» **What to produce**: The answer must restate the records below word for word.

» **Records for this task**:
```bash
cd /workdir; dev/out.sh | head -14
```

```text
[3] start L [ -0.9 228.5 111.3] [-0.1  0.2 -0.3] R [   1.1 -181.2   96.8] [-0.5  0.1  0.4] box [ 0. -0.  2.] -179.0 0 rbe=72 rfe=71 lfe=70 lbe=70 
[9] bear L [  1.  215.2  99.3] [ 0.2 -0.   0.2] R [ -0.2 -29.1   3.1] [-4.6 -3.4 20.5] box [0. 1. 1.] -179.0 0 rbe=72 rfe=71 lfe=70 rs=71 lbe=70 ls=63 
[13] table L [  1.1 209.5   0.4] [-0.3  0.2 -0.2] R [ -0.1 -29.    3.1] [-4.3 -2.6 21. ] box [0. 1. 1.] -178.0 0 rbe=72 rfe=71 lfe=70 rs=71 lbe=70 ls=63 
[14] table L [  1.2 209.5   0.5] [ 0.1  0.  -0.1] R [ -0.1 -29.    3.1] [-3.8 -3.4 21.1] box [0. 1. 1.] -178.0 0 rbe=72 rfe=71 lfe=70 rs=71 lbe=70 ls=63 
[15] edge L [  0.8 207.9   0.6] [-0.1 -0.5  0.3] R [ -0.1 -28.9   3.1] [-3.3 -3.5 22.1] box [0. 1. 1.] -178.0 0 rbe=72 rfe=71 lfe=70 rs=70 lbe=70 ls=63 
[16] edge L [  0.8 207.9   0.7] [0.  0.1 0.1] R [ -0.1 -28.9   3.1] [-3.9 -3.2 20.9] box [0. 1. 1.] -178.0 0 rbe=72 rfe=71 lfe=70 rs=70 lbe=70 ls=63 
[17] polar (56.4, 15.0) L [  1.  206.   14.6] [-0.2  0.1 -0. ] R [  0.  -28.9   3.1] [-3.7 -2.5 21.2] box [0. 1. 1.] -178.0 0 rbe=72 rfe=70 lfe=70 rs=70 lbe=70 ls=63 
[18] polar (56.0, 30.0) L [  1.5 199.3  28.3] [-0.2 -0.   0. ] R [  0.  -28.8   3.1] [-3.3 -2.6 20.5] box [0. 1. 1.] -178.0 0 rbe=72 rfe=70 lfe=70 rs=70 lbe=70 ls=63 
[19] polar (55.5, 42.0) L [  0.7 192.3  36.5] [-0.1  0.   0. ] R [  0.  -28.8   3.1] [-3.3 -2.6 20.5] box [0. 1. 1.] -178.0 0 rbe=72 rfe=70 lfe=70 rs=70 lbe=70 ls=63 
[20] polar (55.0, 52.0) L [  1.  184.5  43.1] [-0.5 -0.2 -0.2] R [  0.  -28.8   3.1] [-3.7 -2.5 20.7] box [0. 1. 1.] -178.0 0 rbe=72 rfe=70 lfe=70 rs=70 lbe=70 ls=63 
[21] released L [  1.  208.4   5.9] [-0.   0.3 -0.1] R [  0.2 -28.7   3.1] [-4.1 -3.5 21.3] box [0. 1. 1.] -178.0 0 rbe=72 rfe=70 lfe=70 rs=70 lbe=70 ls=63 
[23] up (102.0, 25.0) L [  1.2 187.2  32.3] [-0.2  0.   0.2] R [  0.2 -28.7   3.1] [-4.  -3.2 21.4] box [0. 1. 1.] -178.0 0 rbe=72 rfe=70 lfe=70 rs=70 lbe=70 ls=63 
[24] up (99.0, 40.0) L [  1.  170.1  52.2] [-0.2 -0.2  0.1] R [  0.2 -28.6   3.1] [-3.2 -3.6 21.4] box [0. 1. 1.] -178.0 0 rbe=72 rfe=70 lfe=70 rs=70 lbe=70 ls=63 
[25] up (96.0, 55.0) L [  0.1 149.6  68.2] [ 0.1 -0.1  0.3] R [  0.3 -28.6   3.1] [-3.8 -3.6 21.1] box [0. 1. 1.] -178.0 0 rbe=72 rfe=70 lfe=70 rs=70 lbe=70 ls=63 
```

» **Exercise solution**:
```bash
cd /workdir; dev/out.sh | head -14
```

```text
[3] start L [ -0.9 228.5 111.3] [-0.1  0.2 -0.3] R [   1.1 -181.2   96.8] [-0.5  0.1  0.4] box [ 0. -0.  2.] -179.0 0 rbe=72 rfe=71 lfe=70 lbe=70 
[9] bear L [  1.  215.2  99.3] [ 0.2 -0.   0.2] R [ -0.2 -29.1   3.1] [-4.6 -3.4 20.5] box [0. 1. 1.] -179.0 0 rbe=72 rfe=71 lfe=70 rs=71 lbe=70 ls=63 
[13] table L [  1.1 209.5   0.4] [-0.3  0.2 -0.2] R [ -0.1 -29.    3.1] [-4.3 -2.6 21. ] box [0. 1. 1.] -178.0 0 rbe=72 rfe=71 lfe=70 rs=71 lbe=70 ls=63 
[14] table L [  1.2 209.5   0.5] [ 0.1  0.  -0.1] R [ -0.1 -29.    3.1] [-3.8 -3.4 21.1] box [0. 1. 1.] -178.0 0 rbe=72 rfe=71 lfe=70 rs=71 lbe=70 ls=63 
[15] edge L [  0.8 207.9   0.6] [-0.1 -0.5  0.3] R [ -0.1 -28.9   3.1] [-3.3 -3.5 22.1] box [0. 1. 1.] -178.0 0 rbe=72 rfe=71 lfe=70 rs=70 lbe=70 ls=63 
[16] edge L [  0.8 207.9   0.7] [0.  0.1 0.1] R [ -0.1 -28.9   3.1] [-3.9 -3.2 20.9] box [0. 1. 1.] -178.0 0 rbe=72 rfe=71 lfe=70 rs=70 lbe=70 ls=63 
[17] polar (56.4, 15.0) L [  1.  206.   14.6] [-0.2  0.1 -0. ] R [  0.  -28.9   3.1] [-3.7 -2.5 21.2] box [0. 1. 1.] -178.0 0 rbe=72 rfe=70 lfe=70 rs=70 lbe=70 ls=63 
[18] polar (56.0, 30.0) L [  1.5 199.3  28.3] [-0.2 -0.   0. ] R [  0.  -28.8   3.1] [-3.3 -2.6 20.5] box [0. 1. 1.] -178.0 0 rbe=72 rfe=70 lfe=70 rs=70 lbe=70 ls=63 
[19] polar (55.5, 42.0) L [  0.7 192.3  36.5] [-0.1  0.   0. ] R [  0.  -28.8   3.1] [-3.3 -2.6 20.5] box [0. 1. 1.] -178.0 0 rbe=72 rfe=70 lfe=70 rs=70 lbe=70 ls=63 
[20] polar (55.0, 52.0) L [  1.  184.5  43.1] [-0.5 -0.2 -0.2] R [  0.  -28.8   3.1] [-3.7 -2.5 20.7] box [0. 1. 1.] -178.0 0 rbe=72 rfe=70 lfe=70 rs=70 lbe=70 ls=63 
[21] released L [  1.  208.4   5.9] [-0.   0.3 -0.1] R [  0.2 -28.7   3.1] [-4.1 -3.5 21.3] box [0. 1. 1.] -178.0 0 rbe=72 rfe=70 lfe=70 rs=70 lbe=70 ls=63 
[23] up (102.0, 25.0) L [  1.2 187.2  32.3] [-0.2  0.   0.2] R [  0.2 -28.7   3.1] [-4.  -3.2 21.4] box [0. 1. 1.] -178.0 0 rbe=72 rfe=70 lfe=70 rs=70 lbe=70 ls=63 
[24] up (99.0, 40.0) L [  1.  170.1  52.2] [-0.2 -0.2  0.1] R [  0.2 -28.6   3.1] [-3.2 -3.6 21.4] box [0. 1. 1.] -178.0 0 rbe=72 rfe=70 lfe=70 rs=70 lbe=70 ls=63 
[25] up (96.0, 55.0) L [  0.1 149.6  68.2] [ 0.1 -0.1  0.3] R [  0.3 -28.6   3.1] [-3.8 -3.6 21.1] box [0. 1. 1.] -178.0 0 rbe=72 rfe=70 lfe=70 rs=70 lbe=70 ls=63 
```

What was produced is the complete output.